• Jordyn Weber

Lauren Rangel: A voice for the future of BIPOC women

Updated: Sep 9


Lauren Rangel is currently a Reflect Us Fellow and Digital Organizing Manager at the Children’s Defense Fund, working as part of the “Sick of It TX” campaign to expand Medicaid in Texas. Not only does she advocate in both of these positions, but she is working towards starting a nonprofit called, We Got this Texas, to increase the representation of BIPOC women in Texas policy. Her goal for the nonprofit is to provide paid fellowships for BIPOC women as a way to ` include women from the backgrounds and identities that have often been excluded from the political space.

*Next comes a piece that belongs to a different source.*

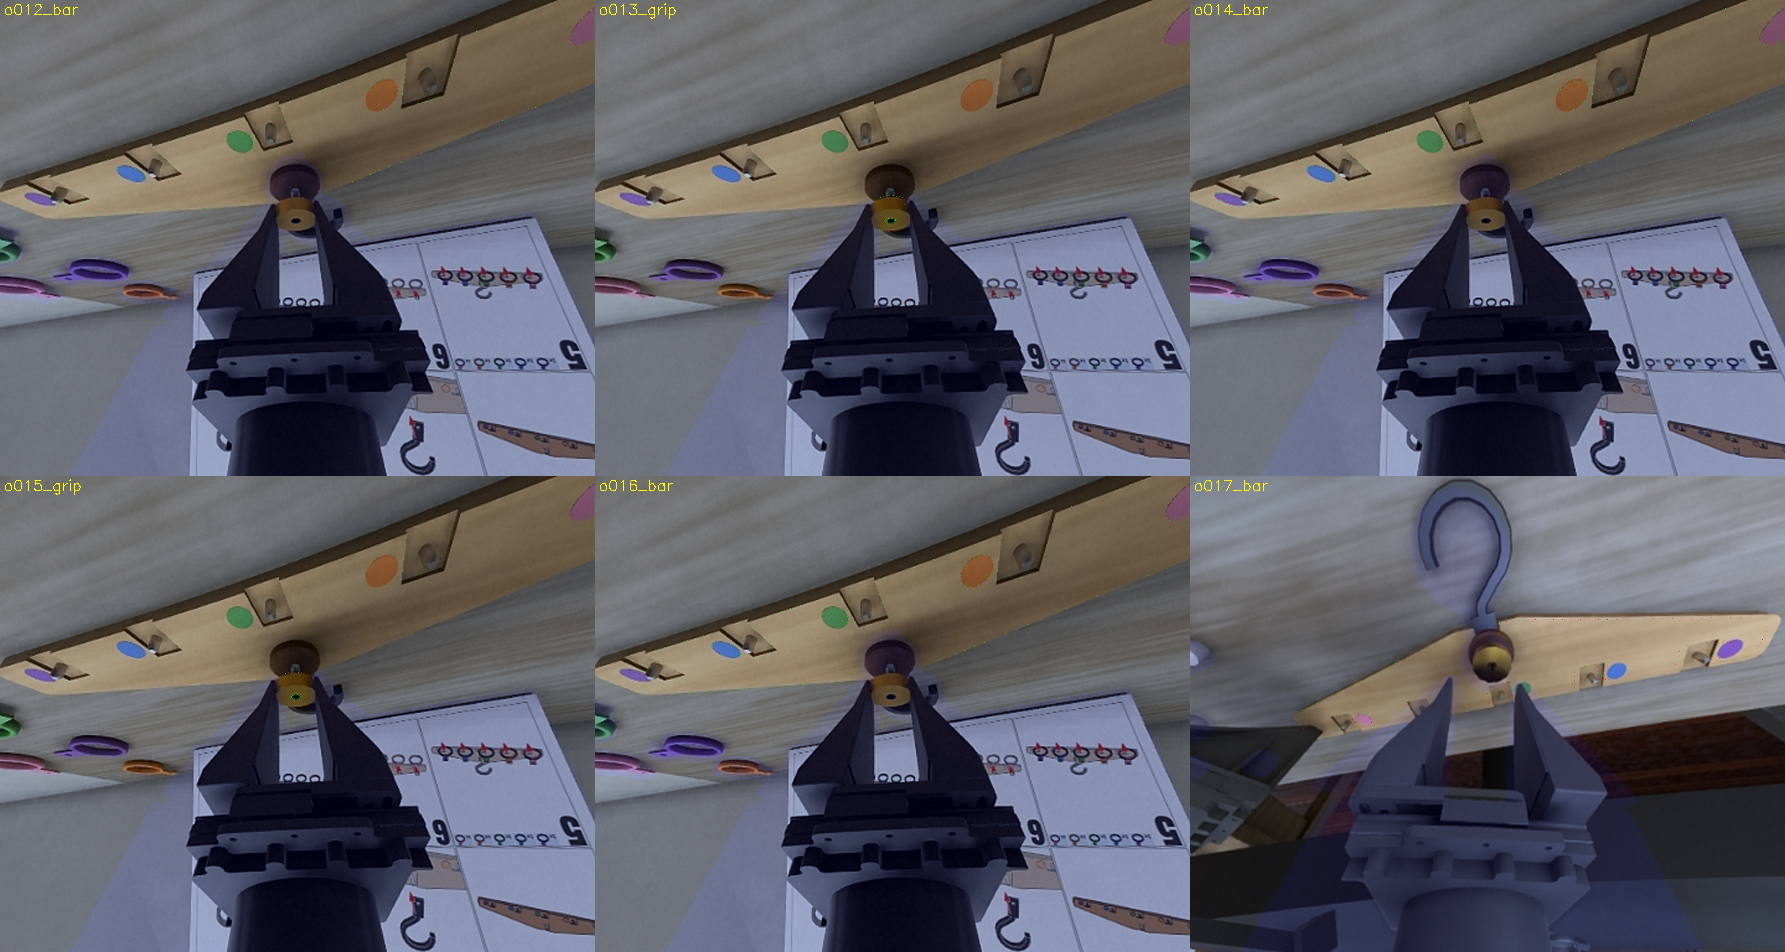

Lauren is a native Texan who was born and raised in San Antonio. While growing up in San Antonio, Lauren became aware of the inequality, specifically in education, around her. While attending a magnet high school outside of her zoned district and witnessed that students that looked like her ,but were not a part of the magnet program, were treated differently and not given the same opportunities. She also experienced discrimination at the hands of her college counselor, who discouraged her from attending a four year university, even after Lauren has been accepted into Columbia University, because a school like Columbia was “not for her”. While in high school, she honed in on these issues she saw as part of the Subiendo program at the University of Texas at Austin, where she had the opportunity to form policy to fund a program that would inform every student of all the post-secondary opportunities available to them.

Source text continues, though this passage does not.